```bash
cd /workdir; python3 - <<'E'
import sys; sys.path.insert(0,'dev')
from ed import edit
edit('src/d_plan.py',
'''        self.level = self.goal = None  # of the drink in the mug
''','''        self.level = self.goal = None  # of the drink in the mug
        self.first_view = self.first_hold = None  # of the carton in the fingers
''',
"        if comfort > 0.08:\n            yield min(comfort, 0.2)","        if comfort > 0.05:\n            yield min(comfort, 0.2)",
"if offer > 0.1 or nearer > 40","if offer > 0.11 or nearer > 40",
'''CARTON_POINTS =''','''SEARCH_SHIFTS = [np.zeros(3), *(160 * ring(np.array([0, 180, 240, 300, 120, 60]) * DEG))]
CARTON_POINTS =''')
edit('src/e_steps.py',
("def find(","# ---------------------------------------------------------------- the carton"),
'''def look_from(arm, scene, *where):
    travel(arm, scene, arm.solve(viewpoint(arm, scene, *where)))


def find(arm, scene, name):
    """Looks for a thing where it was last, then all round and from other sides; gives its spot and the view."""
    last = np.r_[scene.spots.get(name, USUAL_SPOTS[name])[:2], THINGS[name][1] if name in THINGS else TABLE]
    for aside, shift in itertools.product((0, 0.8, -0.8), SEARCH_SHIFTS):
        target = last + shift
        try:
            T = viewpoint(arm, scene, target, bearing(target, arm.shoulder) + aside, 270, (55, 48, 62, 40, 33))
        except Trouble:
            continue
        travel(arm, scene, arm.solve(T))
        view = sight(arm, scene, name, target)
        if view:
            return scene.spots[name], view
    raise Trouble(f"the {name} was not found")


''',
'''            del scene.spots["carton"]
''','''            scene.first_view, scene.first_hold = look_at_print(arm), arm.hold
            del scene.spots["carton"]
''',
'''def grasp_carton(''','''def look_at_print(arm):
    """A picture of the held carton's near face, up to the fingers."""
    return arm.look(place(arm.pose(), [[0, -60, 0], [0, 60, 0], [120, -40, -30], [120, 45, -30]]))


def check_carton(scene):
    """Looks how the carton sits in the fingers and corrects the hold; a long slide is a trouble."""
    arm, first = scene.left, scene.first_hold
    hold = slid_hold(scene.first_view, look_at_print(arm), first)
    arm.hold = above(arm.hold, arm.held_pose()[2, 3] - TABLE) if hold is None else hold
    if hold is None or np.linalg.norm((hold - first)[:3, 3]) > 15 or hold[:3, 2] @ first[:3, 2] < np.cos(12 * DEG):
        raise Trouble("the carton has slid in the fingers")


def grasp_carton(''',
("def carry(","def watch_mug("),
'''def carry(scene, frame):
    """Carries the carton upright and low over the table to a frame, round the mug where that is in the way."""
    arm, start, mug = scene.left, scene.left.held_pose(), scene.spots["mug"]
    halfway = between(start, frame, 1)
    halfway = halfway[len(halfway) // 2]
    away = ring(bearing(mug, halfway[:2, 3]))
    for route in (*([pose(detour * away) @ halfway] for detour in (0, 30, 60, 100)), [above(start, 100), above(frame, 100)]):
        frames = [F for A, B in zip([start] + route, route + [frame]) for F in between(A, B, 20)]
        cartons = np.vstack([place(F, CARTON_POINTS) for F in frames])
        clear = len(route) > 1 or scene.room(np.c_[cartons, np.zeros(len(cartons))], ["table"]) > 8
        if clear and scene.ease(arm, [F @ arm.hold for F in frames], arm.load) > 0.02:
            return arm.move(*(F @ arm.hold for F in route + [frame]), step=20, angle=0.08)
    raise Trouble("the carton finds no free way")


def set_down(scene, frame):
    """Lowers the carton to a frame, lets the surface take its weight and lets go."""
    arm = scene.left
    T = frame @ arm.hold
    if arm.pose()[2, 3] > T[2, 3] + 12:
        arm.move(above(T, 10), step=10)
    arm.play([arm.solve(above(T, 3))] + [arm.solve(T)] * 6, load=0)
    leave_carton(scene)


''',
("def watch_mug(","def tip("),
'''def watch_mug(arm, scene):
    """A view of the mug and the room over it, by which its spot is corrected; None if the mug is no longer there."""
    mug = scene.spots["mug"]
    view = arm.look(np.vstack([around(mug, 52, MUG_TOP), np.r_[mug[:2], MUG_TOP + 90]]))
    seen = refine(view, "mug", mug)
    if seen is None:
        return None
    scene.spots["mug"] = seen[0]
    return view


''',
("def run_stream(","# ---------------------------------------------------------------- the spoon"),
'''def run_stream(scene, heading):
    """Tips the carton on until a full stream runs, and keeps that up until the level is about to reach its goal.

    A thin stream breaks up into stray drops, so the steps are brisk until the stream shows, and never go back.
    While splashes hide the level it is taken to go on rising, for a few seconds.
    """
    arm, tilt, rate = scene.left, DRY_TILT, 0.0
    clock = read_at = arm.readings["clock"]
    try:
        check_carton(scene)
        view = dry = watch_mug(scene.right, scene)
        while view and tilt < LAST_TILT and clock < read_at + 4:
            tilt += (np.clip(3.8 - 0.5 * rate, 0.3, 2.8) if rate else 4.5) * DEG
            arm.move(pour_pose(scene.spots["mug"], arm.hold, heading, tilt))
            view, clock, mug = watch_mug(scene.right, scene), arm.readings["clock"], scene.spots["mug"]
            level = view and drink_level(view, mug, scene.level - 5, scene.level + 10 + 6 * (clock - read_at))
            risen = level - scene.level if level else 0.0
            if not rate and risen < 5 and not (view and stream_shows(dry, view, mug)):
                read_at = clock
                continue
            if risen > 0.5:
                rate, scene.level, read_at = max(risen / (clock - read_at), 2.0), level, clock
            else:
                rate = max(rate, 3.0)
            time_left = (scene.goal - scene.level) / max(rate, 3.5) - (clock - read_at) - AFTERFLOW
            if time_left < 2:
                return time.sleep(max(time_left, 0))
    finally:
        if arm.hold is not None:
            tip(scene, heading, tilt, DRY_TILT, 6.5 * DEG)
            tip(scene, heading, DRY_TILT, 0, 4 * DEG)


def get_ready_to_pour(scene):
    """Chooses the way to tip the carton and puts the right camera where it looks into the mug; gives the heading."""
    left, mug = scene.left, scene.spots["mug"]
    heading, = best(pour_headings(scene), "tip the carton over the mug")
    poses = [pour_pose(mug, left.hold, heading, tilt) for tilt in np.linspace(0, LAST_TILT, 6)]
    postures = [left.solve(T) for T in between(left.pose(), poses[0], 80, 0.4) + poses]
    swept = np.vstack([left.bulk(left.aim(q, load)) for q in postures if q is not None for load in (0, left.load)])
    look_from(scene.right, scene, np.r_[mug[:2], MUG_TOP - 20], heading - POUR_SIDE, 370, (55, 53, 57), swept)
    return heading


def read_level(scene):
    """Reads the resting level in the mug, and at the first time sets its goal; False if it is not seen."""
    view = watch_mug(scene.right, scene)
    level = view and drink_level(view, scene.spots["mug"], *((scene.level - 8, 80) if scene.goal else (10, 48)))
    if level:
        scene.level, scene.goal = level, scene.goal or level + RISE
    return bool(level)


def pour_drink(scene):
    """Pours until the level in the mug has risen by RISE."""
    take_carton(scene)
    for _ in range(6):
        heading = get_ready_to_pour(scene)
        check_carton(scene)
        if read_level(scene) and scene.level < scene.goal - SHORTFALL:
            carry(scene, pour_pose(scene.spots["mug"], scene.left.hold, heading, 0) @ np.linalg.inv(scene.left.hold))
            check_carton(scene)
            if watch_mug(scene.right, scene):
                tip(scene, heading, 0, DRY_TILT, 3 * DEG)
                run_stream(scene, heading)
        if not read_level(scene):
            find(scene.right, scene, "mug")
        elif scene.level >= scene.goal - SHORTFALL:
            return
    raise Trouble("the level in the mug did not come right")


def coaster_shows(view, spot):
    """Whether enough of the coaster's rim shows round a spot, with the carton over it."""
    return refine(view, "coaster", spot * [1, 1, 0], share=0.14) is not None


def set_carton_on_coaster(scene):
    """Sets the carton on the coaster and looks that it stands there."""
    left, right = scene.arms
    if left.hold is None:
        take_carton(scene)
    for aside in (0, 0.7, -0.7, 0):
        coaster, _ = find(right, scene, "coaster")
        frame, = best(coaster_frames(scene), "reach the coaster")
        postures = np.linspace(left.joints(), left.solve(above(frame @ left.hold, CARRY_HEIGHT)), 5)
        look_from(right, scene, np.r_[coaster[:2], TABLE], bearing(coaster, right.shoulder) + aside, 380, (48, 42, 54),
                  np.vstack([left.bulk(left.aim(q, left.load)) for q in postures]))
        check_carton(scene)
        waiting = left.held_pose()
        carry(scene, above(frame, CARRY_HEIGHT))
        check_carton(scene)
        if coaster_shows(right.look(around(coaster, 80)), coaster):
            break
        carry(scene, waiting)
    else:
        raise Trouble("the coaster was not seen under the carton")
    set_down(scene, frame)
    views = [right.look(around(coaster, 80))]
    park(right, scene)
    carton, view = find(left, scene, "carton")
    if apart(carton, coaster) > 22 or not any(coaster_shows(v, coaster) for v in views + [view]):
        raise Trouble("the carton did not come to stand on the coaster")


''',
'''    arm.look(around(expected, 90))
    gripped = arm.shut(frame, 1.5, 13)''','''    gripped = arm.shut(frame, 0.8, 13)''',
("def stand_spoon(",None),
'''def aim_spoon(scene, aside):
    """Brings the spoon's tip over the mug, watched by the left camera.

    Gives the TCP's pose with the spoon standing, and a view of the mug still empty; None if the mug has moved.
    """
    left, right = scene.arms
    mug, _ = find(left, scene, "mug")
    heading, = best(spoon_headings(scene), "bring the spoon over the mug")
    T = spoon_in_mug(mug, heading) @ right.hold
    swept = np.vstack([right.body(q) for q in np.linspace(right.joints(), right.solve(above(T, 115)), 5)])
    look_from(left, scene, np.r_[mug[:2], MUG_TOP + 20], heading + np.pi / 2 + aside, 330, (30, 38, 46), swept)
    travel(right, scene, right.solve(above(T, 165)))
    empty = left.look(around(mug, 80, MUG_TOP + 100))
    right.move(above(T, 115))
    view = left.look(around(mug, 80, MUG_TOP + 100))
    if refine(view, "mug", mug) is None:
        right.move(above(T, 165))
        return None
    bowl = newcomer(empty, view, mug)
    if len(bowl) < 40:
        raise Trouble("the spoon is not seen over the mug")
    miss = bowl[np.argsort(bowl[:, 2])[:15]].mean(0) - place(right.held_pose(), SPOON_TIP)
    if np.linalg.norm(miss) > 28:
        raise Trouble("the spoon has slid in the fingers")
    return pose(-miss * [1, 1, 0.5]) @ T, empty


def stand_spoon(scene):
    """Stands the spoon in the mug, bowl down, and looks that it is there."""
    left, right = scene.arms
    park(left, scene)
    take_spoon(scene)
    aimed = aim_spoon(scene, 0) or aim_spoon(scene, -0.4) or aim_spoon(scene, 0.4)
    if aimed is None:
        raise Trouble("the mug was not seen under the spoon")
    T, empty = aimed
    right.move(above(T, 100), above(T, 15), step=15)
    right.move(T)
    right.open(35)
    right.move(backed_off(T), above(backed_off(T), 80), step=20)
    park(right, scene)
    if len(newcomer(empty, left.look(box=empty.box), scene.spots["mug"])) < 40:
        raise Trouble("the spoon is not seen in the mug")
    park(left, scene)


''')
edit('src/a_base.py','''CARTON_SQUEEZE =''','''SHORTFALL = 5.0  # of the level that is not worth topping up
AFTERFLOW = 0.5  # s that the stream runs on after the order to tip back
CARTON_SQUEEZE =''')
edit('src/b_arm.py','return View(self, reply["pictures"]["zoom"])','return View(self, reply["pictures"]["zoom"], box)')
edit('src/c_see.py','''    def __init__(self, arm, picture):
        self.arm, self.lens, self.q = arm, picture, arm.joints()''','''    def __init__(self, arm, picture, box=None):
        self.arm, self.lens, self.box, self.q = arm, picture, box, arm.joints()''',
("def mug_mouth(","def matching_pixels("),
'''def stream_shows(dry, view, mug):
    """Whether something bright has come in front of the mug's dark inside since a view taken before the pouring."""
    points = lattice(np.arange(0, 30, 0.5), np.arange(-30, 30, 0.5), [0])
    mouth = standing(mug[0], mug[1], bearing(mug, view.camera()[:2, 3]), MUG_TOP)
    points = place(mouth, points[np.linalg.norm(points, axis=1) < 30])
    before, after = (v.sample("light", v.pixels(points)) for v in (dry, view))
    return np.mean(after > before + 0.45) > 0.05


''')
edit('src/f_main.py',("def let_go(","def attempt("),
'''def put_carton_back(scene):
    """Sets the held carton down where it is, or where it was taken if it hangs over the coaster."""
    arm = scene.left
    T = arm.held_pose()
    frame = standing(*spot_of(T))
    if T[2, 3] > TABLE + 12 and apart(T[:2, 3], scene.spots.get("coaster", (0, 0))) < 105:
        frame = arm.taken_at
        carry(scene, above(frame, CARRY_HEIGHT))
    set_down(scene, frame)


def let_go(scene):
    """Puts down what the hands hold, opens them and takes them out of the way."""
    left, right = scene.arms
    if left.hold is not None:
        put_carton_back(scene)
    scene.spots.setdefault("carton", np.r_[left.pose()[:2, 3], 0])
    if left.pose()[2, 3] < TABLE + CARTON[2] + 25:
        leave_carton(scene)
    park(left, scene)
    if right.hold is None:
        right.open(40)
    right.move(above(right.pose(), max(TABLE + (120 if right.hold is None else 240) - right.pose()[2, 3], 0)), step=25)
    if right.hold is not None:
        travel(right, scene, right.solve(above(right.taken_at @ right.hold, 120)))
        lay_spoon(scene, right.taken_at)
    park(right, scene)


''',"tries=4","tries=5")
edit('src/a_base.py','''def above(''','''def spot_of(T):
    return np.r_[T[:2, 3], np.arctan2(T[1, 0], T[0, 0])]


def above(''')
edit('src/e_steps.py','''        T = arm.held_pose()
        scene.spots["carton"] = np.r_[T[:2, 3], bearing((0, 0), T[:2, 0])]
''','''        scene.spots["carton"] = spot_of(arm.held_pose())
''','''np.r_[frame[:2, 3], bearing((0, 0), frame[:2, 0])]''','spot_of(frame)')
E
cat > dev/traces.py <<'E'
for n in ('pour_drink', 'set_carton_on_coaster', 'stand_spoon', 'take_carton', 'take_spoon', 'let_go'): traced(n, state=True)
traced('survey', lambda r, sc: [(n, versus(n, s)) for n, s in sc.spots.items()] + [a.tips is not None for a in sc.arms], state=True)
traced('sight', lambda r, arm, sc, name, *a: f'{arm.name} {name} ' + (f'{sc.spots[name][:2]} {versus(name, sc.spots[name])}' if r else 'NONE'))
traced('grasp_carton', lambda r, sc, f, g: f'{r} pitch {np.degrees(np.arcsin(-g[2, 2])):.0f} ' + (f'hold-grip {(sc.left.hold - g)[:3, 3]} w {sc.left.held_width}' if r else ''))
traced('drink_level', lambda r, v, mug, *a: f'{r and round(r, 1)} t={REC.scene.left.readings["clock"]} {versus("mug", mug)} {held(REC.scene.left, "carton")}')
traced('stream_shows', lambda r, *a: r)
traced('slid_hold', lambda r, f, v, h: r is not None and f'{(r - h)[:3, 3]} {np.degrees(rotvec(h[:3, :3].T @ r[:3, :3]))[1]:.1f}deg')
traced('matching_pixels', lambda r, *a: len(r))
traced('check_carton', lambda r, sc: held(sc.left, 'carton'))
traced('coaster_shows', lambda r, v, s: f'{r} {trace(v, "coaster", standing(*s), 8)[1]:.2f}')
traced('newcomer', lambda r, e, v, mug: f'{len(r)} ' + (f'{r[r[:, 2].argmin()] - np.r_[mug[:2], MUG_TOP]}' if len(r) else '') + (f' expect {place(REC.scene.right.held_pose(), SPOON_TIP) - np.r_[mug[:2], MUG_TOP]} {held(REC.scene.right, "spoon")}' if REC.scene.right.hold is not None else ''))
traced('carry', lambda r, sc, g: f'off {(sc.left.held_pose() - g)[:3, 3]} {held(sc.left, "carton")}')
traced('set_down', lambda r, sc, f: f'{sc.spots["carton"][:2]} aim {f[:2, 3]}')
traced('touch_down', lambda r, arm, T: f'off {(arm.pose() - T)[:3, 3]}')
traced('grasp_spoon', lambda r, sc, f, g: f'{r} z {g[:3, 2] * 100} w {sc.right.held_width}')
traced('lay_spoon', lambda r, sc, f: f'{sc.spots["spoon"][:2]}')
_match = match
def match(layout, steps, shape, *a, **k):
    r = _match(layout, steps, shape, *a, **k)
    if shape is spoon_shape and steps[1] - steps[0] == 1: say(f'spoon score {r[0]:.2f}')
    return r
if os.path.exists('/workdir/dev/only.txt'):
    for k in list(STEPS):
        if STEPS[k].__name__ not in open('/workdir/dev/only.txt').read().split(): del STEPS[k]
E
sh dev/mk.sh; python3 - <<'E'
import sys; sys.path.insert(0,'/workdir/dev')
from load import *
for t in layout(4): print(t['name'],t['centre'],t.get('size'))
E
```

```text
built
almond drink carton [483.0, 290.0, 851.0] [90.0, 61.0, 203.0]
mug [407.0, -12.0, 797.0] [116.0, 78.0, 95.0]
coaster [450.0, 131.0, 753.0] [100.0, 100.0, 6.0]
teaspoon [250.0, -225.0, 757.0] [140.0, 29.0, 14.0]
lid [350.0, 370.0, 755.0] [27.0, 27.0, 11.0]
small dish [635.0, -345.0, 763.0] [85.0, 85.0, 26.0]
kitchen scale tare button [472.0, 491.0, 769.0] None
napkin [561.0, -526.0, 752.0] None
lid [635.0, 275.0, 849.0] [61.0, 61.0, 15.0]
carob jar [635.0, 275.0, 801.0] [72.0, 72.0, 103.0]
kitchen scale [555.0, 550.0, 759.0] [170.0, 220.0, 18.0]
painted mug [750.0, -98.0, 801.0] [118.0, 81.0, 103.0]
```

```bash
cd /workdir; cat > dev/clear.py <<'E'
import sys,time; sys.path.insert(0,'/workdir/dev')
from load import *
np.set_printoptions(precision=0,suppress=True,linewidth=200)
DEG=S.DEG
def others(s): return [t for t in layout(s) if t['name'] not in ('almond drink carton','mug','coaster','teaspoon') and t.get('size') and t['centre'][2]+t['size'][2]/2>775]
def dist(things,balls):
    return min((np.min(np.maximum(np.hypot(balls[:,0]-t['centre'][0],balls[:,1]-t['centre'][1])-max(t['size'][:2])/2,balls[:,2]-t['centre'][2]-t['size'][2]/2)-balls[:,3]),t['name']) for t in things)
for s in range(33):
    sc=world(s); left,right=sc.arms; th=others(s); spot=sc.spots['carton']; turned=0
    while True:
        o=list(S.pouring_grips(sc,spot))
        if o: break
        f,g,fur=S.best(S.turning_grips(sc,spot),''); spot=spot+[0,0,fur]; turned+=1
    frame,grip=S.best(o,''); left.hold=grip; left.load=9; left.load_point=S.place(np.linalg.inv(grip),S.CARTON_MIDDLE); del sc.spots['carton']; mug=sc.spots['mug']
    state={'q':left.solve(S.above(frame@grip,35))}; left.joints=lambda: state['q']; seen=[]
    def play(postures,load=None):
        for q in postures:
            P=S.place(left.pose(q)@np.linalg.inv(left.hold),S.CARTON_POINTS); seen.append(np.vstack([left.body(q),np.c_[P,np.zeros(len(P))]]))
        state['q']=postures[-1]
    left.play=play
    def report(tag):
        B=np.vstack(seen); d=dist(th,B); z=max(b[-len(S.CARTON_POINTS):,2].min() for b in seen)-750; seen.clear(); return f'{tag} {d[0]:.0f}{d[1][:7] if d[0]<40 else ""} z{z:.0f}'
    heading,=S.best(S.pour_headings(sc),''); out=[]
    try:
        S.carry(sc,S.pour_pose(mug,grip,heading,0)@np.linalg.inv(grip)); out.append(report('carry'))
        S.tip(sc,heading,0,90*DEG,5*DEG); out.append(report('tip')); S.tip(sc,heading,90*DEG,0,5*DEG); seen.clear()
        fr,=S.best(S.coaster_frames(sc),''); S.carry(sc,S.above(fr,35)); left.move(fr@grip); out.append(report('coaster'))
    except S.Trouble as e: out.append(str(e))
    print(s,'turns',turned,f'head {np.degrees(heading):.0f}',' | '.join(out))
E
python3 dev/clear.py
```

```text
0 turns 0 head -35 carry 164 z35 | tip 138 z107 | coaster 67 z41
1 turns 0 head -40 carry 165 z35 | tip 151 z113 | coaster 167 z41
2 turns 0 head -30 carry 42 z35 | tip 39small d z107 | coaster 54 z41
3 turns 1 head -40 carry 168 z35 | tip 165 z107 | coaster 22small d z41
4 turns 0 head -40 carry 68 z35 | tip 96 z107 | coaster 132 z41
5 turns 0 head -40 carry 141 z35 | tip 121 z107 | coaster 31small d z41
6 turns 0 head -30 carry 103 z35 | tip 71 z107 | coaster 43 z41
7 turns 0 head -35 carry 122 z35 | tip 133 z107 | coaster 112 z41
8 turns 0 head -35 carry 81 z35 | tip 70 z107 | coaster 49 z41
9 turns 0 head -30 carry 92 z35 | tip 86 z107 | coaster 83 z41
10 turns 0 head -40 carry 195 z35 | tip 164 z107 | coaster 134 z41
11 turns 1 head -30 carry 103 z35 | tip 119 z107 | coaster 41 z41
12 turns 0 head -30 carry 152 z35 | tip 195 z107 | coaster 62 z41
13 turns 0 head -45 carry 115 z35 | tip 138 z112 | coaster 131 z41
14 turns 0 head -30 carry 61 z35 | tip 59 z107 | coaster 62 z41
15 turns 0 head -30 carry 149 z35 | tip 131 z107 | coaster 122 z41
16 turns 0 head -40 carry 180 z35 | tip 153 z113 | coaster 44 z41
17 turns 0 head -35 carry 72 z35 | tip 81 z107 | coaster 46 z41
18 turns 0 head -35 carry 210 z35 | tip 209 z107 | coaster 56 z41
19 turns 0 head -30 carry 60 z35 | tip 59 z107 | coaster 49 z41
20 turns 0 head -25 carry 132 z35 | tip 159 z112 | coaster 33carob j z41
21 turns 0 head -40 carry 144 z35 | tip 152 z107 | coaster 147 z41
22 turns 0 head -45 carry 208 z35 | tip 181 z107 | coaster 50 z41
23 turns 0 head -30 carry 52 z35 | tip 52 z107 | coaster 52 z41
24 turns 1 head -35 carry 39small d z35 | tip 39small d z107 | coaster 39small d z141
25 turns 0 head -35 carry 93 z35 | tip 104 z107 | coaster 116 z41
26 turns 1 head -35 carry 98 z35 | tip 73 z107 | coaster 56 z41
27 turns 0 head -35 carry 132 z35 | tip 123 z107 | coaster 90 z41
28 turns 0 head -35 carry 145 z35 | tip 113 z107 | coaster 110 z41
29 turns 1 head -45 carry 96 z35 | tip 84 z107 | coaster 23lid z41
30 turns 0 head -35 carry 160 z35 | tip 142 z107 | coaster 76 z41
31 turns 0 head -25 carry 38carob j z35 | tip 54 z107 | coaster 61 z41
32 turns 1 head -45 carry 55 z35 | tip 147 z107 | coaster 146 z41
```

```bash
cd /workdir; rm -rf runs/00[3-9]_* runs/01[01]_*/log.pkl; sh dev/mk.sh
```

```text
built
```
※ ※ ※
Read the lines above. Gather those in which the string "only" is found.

if os.path.exists('/workdir/dev/only.txt'):
        if STEPS[k].__name__ not in open('/workdir/dev/only.txt').read().split(): del STEPS[k]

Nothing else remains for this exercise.